Lees eerst de tekst hieronder:
Een LED (Light Emitting Diode) is een diode die licht kan uitzenden. Men kan een LED op twee manieren op een gelijkspanningsbron aansluiten. Als de LED in de doorlaatrichting is geschakeld, loopt er vanaf een zekere spanning, de drempelspanning, een elektrische stroom.
Als de LED in tegenovergestelde richting, de sperrichting, is geschakeld, laat hij geen stroom door. Zie de (I,U)-karakteristiek hieronder; daarin zijn de doorlaatrichting, sperrichting en drempelspanning aangegeven.
Marissa bouwt de schakeling van figuur 1. Ze varieert de spanning van de spanningsbron en meet de stroomsterkte in de stroomkring en de spanning over de LED. Zie tabel 1.
In de specificaties van de fabrikant staat dat de drempelspanning van deze LED 1,7 V is.
Opgaven
a) Leg uit dat de metingen van Marissa dat niet tegenspreken.
Hieronder staan enkele zinnen over de situatie waarbij de spanning van de spanningsbron lager is dan de drempelspanning.
b) Maak de onderstaanden zinnen compleet, zodat er juiste beweringen ontstaan:
- Als de spanning van de spanningsbron lager is dan de drempelspanning, is de stroomsterkte in de schakeling _____ A.
- De spanning over de weerstand is _____ V.
- De spanning over de LED is _________________ de spanning van de spanningsbron.

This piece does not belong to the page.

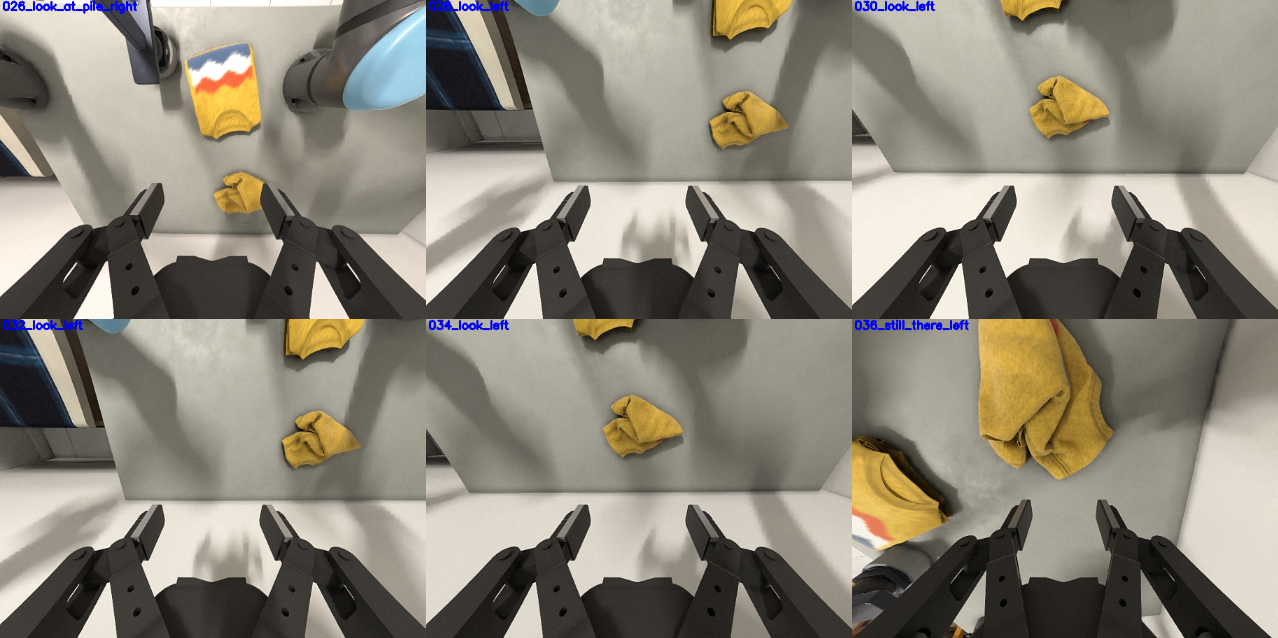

Marissa heeft in haar schakeling één van de volgende vijf weerstanden opgenomen: 0,030 Ω, 0,30 Ω, 3,0 Ω, 30 Ω of 3,0 * 102 Ω.
Voor elke weerstand geldt dat hij 10% kan afwijken van de genoemde waarde.
c) Welke van deze vijf weerstanden heeft ze gebruikt? Licht je antwoord toe met een berekening.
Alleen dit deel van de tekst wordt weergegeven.